张史气的,并非眼前这个活生生的、与他一同长大的哥哥张良;他心中那团无处宣泄的怒火与悲哀,指向的是史书上那个决绝的身影——是那个执意要复国复仇、最终导致家族凋零、自身潦倒,连一副像样的棺木都置办不起,甚至让“张史”这个名字都未能留在青史上的“历史上的张良”。
苏妙灵含糊不清地嘟囔着,声音里带着明显的犹豫和不安,她生怕自己再不小心蹦出几句不合时宜的话,反而惹得张史心情更加糟糕。
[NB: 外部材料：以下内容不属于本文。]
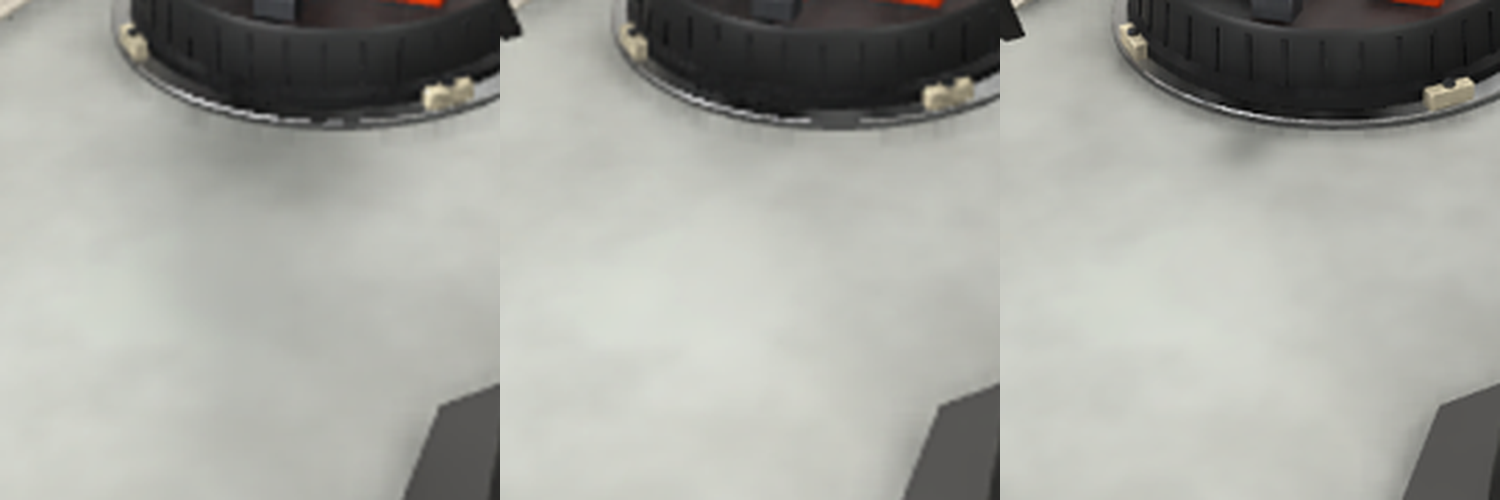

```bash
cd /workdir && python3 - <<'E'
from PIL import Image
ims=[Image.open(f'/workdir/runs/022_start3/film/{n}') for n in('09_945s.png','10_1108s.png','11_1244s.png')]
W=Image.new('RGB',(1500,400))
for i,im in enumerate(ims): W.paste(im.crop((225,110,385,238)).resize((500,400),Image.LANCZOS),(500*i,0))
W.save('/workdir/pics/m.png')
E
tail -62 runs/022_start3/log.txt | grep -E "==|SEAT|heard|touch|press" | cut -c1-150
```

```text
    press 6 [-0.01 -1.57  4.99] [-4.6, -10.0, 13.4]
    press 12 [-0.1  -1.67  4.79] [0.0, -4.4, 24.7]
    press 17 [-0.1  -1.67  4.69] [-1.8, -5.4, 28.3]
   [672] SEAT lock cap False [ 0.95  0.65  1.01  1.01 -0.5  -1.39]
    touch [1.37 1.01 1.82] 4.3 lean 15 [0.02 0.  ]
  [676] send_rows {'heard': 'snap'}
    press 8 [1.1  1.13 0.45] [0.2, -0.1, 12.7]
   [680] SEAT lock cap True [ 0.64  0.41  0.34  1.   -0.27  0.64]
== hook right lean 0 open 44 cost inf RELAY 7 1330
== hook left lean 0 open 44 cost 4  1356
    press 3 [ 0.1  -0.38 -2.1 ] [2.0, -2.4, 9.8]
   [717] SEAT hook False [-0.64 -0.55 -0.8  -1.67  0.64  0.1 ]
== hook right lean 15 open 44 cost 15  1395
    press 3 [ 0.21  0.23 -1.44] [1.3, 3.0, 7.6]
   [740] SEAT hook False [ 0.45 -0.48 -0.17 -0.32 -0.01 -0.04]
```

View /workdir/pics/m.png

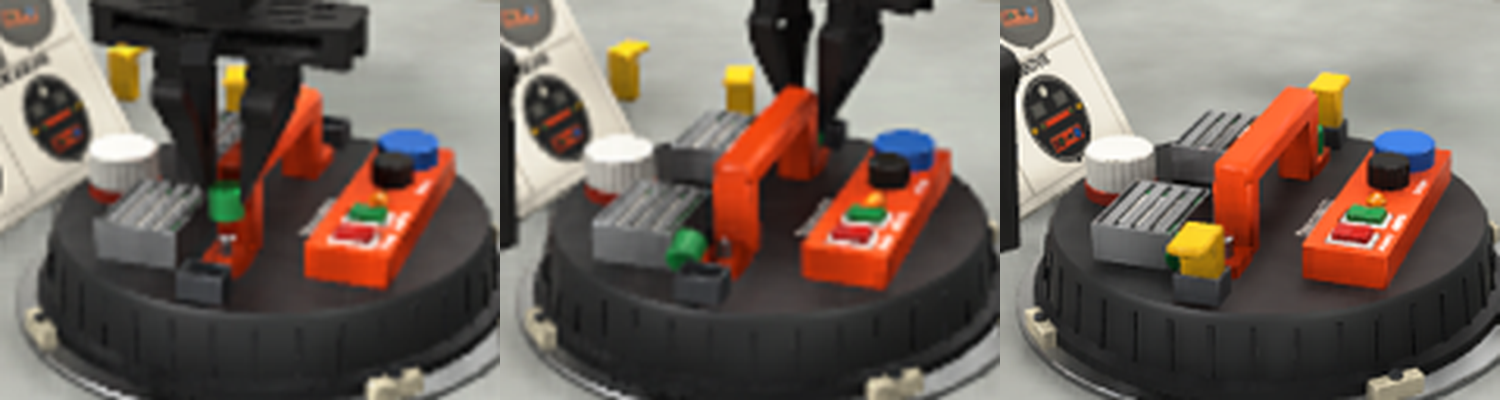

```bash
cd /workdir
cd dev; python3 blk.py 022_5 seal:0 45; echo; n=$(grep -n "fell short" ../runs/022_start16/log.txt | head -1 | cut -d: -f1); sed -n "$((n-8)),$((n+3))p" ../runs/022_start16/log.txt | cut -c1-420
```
她求助似地望向爷爷,眼神里满是恳切与期待,试图寻找一个能缓和眼下这僵持局面的依靠。“爷爷,”她小声地,几乎是带着试探的语气说道,“你毕竟是他们俩的祖父,是家中最受尊敬的长辈,要不……要不你去劝劝他?或许你的话,他会愿意听进去一些。”
张开地将瓜果轻轻放在石桌上,缓步走到张史面前,伸手按了按他的肩膀。
那手掌宽厚而温热,带着岁月沉淀下来的沉稳力道。“子仲啊,”他声音低缓,却字字清晰,“你怨的不是你兄长,是那无情的史笔,是那不肯留名的光阴。”他顿了顿,目光扫过院中三人,最后落在张良身上,眼中既有责备,也有一丝难以言说的疼惜。“可你要明白,人活一世,所求未必是青史留名。有些事,做了,便值得;有些人,记得,便不孤。”他转回头,看着张史泛红的眼尾,语气柔和下来,“你兄长若真如史书所载那般冷硬无情,又怎会在今日听见你一句‘无名’,便心如刀绞?他不是不念你,只是……那时的他,背负着整个家族的血仇与故国的残梦,连自己都顾不得,又如何顾得周全?”张开地轻轻叹了口气,“但如今不同了。你们都在,彼此看得见、摸得着,还能坐在这院子里争执、生气、互相埋怨——这比什么都强。名字写不进史册,可你活在他心里,也活在我眼里,更活在这灵儿的记忆里。这难道还不够?”
张史第一次带着哭腔,声音哽咽着,几乎不成调子地控诉道:“我……我比不上哥哥那般聪慧过人,也比不上他那般厉害能干。我这一生,平平淡淡,庸庸碌碌,到头来,连史书都不屑于记载我是如何离开这个人世的。难道……难道我在这世上走了一遭,就真的没有做过一点值得被记住的事情,没有留下哪怕一丝一毫的贡献吗?”
张开地沉默片刻,手掌依旧稳稳搭在张史肩头,目光却缓缓移向院角那架静静伫立的水车。
铜叶上水珠滴落,在青石板上溅出细小的水花,清脆而清晰。
“你可记得去年大旱,村东头那口老井几近干涸?”他忽然开口,声音不高,却让所有人都静了下来,“是你带着几个后生,日夜轮班掘深三尺,又引渠改道,才保住了半村人的饮水。这事没人写进竹简,可李家阿婆至今提起你,还念着‘子仲那孩子心实’。”
他顿了顿,又指向屋檐下晾晒的一排药草,“前年疫病初起,是你悄悄把家中存的防风、黄芩分给邻舍,自己发烧躺了三天也不吭声。你兄长那时在外奔走,这些事,是他做的吗?不是。是你。”
张开地收回手,从袖中掏出一块磨得发亮的旧木牌,轻轻塞进张史掌心,“这是你十岁那年,替王铁匠家修好犁铧,人家硬塞给你的谢礼。你嫌俗气,转手就给了我。可我一直留着——因为那天你说:‘能帮人把手艺用上,比收钱还高兴。’”
他环视众人,语气渐沉,“史书只记惊天动地的大事,可这人间烟火,哪一缕不是由无数个‘无名’撑起来的?你若觉得一生无功,那今日起,便去做些让你自己都觉得值得的事。名字不在竹帛上,可在人心深处,早已刻下了。”